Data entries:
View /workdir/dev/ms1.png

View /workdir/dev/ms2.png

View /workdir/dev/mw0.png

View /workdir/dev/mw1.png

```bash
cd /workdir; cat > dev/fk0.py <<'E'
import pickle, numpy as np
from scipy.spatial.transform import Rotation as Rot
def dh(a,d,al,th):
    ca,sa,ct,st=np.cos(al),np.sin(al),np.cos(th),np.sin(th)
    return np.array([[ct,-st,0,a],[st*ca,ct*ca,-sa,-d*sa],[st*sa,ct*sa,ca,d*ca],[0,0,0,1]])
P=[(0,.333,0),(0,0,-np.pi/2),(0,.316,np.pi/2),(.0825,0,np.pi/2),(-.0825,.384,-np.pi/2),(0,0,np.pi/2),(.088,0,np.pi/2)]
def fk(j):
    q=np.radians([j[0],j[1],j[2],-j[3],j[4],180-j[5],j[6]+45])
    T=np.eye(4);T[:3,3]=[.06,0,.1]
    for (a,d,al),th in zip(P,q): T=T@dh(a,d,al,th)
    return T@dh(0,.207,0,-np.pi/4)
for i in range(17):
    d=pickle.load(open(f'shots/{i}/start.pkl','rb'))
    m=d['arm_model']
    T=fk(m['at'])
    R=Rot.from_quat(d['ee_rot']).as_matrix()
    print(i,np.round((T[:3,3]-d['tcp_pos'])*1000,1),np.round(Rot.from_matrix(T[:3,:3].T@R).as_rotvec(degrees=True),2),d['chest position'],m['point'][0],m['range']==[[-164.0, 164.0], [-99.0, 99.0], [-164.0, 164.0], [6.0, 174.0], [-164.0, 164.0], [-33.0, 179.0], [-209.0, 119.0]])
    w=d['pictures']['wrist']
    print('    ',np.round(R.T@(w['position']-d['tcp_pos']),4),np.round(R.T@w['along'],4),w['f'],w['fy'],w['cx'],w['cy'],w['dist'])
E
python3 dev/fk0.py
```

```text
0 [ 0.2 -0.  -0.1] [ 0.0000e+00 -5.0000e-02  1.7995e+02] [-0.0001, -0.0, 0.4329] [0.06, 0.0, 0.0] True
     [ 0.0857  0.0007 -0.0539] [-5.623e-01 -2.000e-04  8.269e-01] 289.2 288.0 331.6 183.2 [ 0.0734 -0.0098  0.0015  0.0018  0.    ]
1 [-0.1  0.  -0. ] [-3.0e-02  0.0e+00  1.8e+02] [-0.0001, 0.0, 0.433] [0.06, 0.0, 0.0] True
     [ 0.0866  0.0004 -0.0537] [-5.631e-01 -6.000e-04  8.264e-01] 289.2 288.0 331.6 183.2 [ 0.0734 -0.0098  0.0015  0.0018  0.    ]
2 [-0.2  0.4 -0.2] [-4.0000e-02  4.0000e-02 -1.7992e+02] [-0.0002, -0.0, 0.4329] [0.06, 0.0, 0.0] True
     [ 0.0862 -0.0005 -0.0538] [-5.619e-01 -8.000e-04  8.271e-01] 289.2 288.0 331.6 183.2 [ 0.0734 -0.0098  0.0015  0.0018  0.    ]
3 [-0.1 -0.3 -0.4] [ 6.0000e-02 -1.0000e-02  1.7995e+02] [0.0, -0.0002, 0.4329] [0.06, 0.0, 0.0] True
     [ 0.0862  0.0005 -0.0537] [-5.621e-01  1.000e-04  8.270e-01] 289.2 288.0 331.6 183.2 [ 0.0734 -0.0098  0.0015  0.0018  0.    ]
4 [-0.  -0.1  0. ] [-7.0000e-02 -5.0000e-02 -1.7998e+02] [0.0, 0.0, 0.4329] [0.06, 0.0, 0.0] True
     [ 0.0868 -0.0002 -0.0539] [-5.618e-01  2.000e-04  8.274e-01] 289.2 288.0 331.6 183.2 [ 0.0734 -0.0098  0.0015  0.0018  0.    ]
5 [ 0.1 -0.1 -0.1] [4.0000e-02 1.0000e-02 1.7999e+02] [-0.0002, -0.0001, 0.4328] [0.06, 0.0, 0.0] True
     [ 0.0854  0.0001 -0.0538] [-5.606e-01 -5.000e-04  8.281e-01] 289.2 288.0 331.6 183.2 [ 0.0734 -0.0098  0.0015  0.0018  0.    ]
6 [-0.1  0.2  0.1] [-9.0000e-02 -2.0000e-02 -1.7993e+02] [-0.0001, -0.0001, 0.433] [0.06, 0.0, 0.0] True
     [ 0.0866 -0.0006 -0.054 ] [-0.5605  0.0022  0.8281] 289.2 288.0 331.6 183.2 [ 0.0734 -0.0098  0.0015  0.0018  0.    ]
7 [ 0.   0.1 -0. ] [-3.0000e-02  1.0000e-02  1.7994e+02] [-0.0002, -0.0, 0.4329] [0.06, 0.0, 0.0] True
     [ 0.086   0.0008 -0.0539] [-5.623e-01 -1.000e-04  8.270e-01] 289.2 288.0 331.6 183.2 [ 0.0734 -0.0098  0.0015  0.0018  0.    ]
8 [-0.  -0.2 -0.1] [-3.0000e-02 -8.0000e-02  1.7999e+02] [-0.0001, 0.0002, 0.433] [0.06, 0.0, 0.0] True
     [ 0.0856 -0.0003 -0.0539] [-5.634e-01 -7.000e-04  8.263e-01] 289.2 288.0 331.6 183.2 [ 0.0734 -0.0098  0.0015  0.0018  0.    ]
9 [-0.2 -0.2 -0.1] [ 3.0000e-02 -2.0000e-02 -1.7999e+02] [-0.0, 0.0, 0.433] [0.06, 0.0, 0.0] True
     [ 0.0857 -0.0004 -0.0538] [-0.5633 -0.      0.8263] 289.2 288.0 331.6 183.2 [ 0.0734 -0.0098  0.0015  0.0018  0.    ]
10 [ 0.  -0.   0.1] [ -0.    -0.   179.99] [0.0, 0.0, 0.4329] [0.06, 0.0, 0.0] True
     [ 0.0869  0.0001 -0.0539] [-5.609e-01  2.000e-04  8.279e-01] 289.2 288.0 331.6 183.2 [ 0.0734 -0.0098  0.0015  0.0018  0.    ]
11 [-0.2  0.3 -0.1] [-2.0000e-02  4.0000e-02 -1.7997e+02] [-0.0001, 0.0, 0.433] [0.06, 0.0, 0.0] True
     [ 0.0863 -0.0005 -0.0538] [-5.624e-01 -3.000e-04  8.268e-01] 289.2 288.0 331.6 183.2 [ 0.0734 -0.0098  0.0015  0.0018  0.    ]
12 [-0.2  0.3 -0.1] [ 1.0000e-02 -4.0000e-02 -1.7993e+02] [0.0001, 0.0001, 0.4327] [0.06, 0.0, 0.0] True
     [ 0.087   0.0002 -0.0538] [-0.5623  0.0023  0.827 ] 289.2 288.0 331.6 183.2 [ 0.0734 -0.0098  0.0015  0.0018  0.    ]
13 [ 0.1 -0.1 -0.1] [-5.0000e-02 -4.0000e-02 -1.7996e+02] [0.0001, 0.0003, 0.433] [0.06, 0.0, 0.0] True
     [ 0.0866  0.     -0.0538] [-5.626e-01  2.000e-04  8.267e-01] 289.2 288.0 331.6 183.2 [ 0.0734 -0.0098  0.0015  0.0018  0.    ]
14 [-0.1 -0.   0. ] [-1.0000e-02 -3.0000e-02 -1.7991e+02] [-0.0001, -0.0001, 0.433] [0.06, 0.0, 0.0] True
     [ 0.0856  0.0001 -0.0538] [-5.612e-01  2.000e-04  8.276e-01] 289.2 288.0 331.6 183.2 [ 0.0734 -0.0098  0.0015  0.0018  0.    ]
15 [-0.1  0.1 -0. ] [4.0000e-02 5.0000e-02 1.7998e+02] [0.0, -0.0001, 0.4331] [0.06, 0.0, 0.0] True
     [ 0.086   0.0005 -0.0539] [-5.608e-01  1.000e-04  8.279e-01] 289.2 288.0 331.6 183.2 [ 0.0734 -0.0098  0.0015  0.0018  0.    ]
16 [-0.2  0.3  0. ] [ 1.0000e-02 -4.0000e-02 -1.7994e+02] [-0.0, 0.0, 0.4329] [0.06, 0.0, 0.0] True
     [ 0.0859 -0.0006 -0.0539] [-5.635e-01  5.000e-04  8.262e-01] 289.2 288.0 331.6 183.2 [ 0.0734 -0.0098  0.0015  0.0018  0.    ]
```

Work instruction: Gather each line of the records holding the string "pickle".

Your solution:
import pickle, numpy as np
    d=pickle.load(open(f'shots/{i}/start.pkl','rb'))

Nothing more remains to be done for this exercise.